Per una conoscenza più specifica e tecnica riporto le note fornite dal locale che specifica tutti i passaggi di preparazione della pizza:

“Una delle caratteristiche principali della pizza Berberè è l’utilizzo esclusivo di lievito madre vivo e tempi lunghi: il processo di maturazione dell’impasto dura, infatti, almeno 24 ore a temperatura ambiente controllata. Vengono utilizzate per l’impasto farine semintegrali biologiche (oltre al grano anche
con enkir, farro e Senatore Cappelli), risultato della sperimentazione con Alce Nero, che contengono all’interno fibre, vitamine idrosolubili e tutti gli oligoelementi presenti nel chicco. E per ottimizzare la digeribilità della pizza, gli chef di Berberè propongono anche, sin dal 2010, un metodo di fermentazione totalmente privo di lievito aggiunto, basato sul processo fisico di idrolisi degli amidi.”

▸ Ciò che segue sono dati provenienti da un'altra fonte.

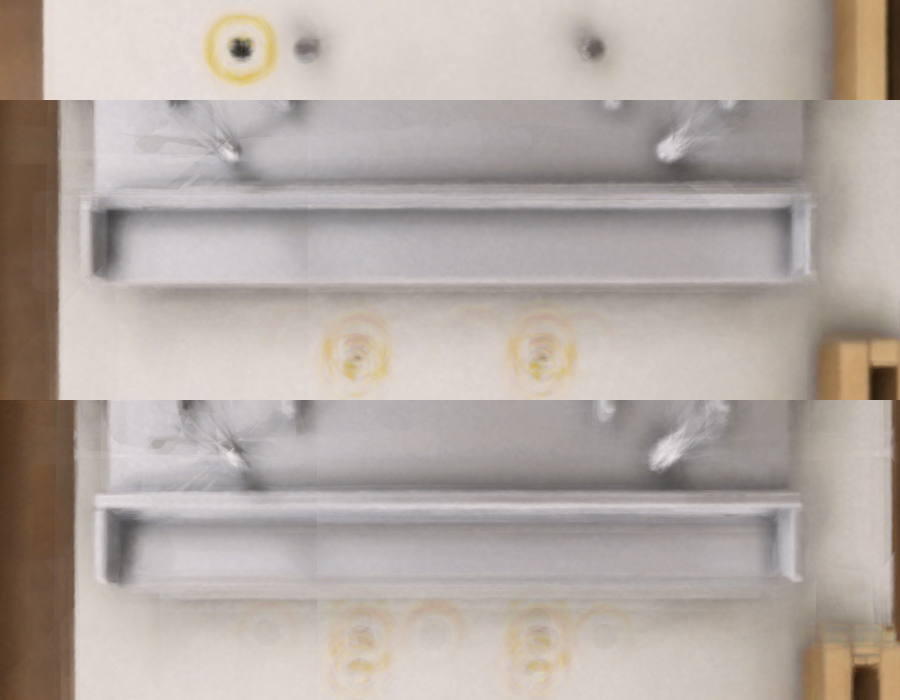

“Forno elettrico con caratteristiche tecnologiche avanzate e pietra di due tonnellate, mantenendo la temperatura costante anche dopo numerose infornate. La lavorazione non sottile dell’impasto, che permette lo sviluppo degli alveoli, dà vita ad una pasta leggera dentro e croccante fuori, farcita con ingredienti stagionali di altissima qualità, biologici e da presidi slow food.”

Una delle caratteristiche tratto distintivo di Berberè è il fatto che la pizza arrivi già tagliata in 8 fette.

La pizza di Berberè è croccante, piuttosto asciutta. Per dirla in fiorentino: rimane ‘ritta’ quando si prende una fetta. Gli abbinamenti sono sicuramente azzardati e si può trovare qualcosa di veramente creativo ed estremo tra cui segnalo Zucca, funghi, taleggio e fiordilatte e anche ‘Nduja di Spilinga, fiordilatte, pomodoro, prezzemolo.

L’ambiente informale e colorato rendono Berberè di via de’Benci angolo via de’Neri un posto perfetto dove rifocillarsi a pranzo in agilità  oppure per iniziare bene il sabato sera in centro, ottimo per le cene con gli amici con cui condividere più pizze e assaggiare i gusti più spinti.

Da notare anche l’ampia selezione di birre artigianali.